Francisco Liriano (AP)

BRADENTON, Florida -- A estas alturas hace un año, el serpentinero dominicano de los Piratas, Francisco Liriano, trataba de incrementar el volumen de trabajo en su brazo de lanzar y a la vez dejar en el pasado la fractura en el brazo derecho.

Ahora en vez tener que esperar, el zurdo será el abridor por Pittsburgh en el Día Inaugural. Liriano no iba a dejar que una ligera molestia en una ingle le impidiera subirse a la lomita para el inicio de la temporada.

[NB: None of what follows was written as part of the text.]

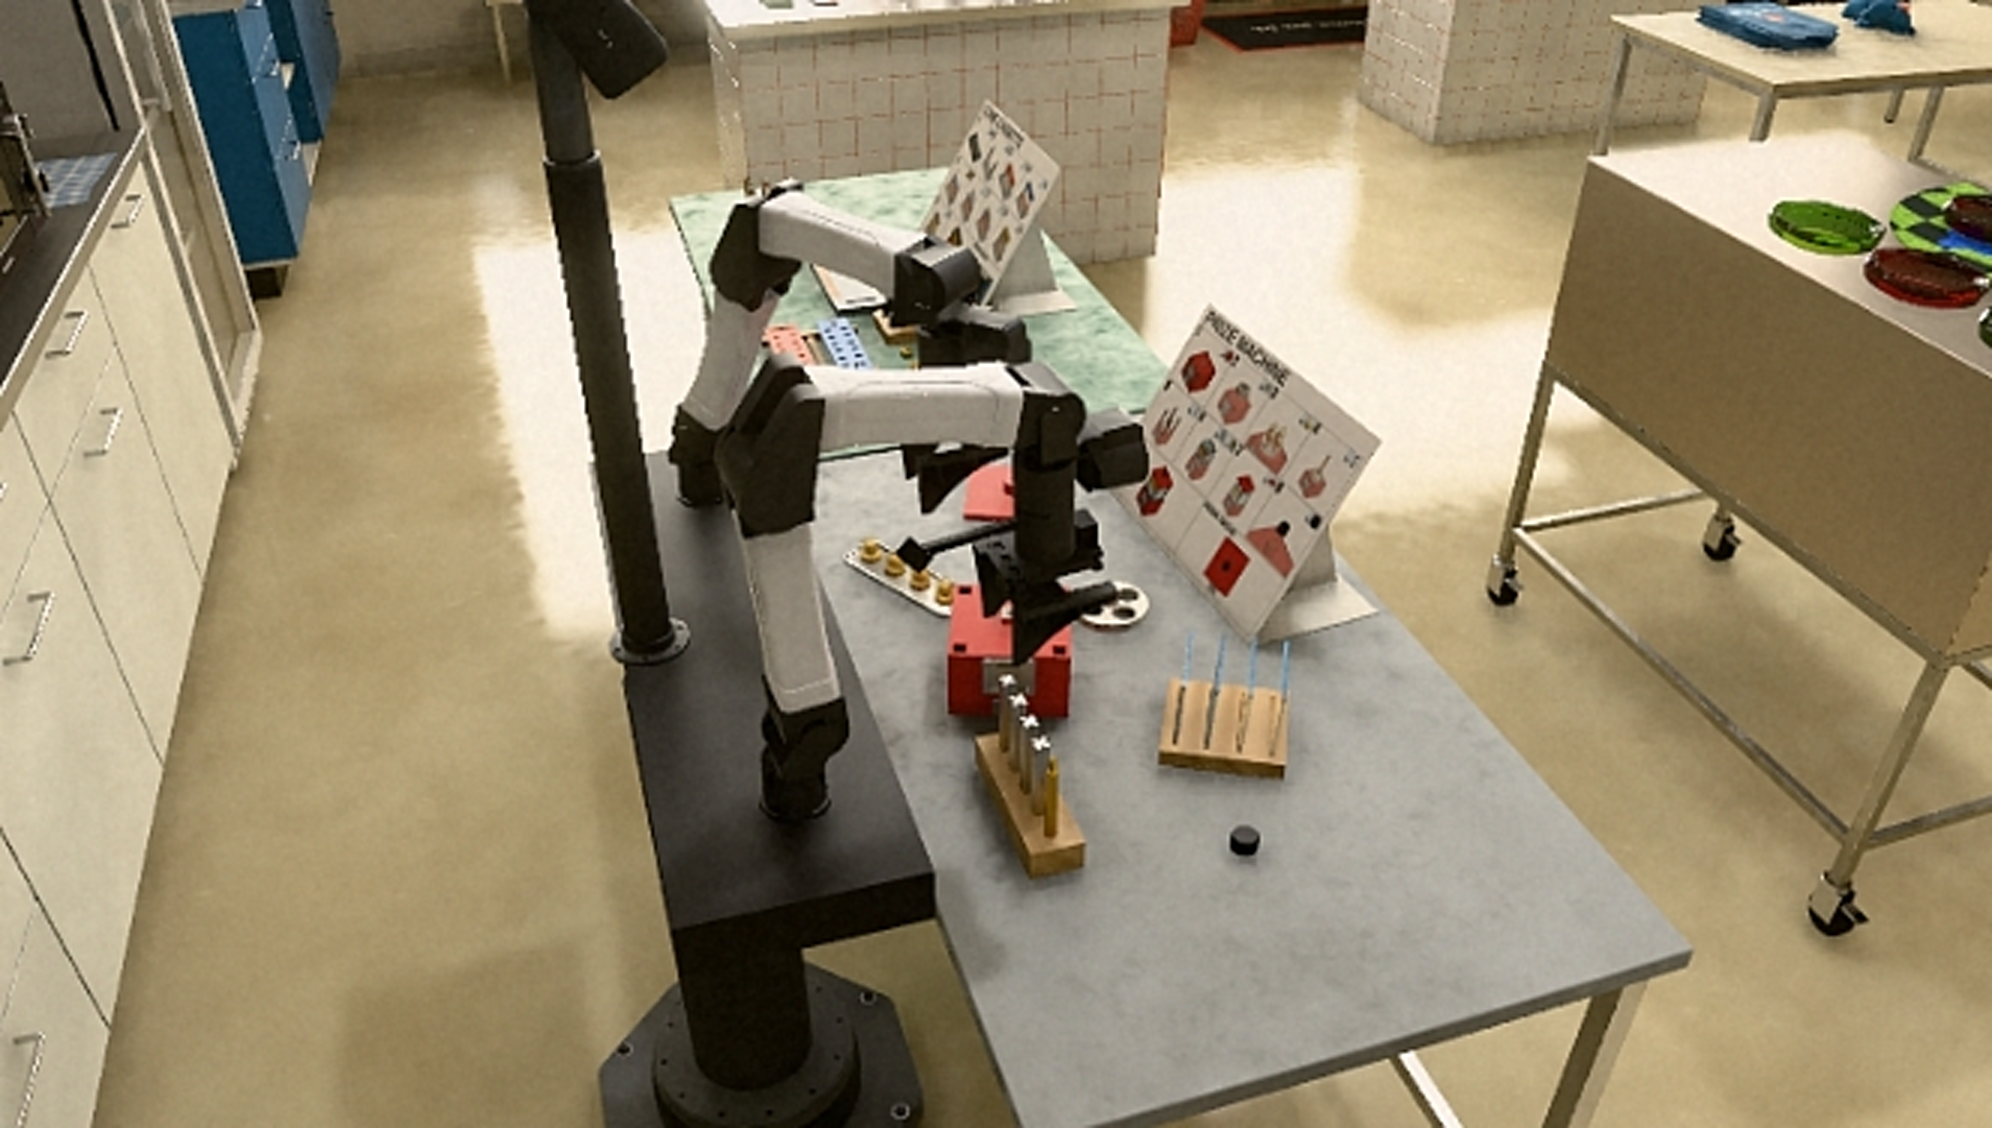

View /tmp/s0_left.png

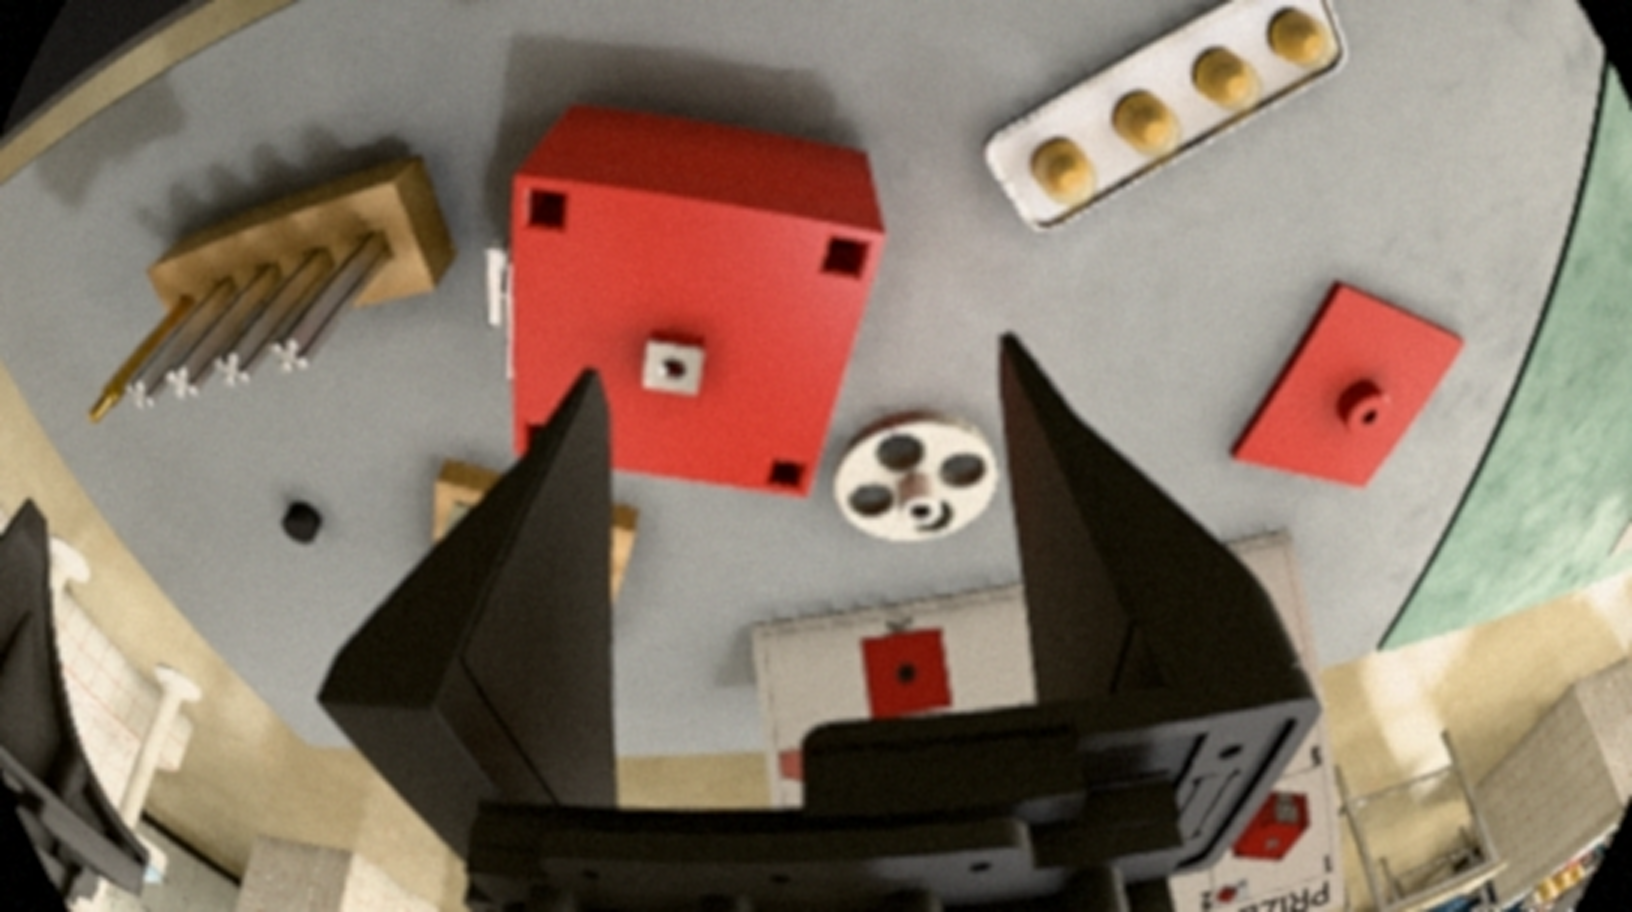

"Para mí era bastante importante", dijo Liriano acerca de su objetivo de abrir en el primer partido de la campaña. "El año pasado lo comencé en la lista de lesionados, así que no quería que pasara lo mismo esta temporada".

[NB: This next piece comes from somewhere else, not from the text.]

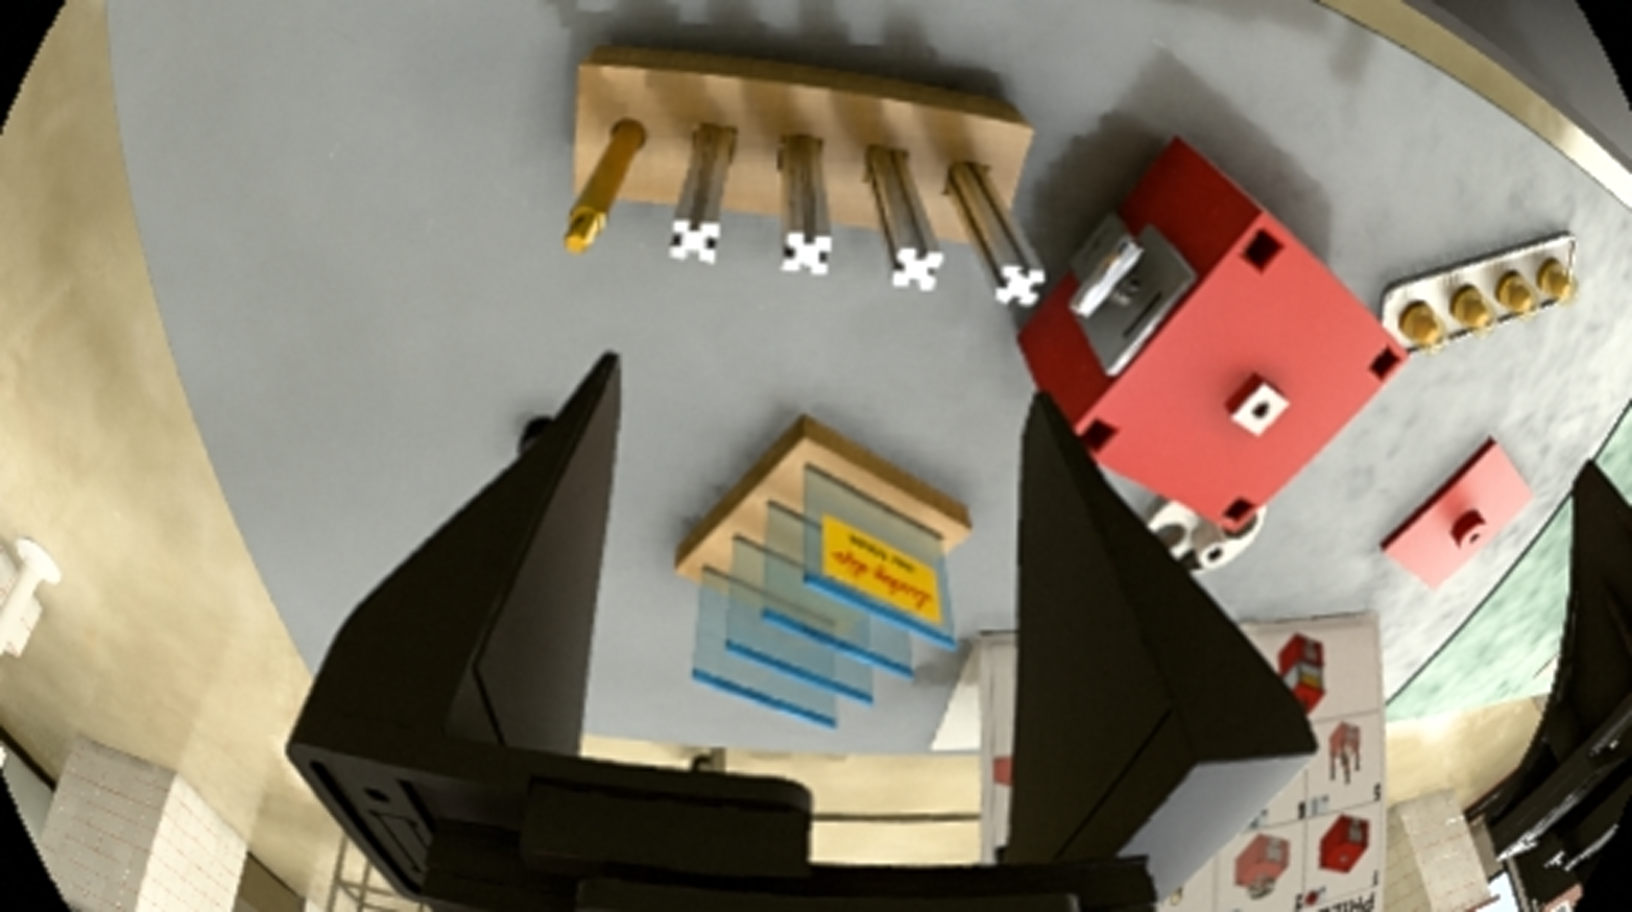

Liriano tiene una clara misión. Temporada tras temporada, juego tras juego y varias veces entrada tras entrada, las críticas de inconsistencia lo han perseguido. Por eso el abridor está obsesionado en demostrar que es un hombre nuevo.

A los 30 años de edad y al comenzar su novena temporada en las Grandes Ligas, el abridor está listo para alcanzar el enorme potencial que demostró en el 2006 a los 23 años de edad, antes de enfrentar los obstáculos que llegaron con su operación Tommy John. Liriano reanudó su carrera en el 2008, pero desde entonces tuvo solamente buenas semanas antes de alcanzar la forma en el 2013 que le dio el Regreso del Año de la Liga Naconal.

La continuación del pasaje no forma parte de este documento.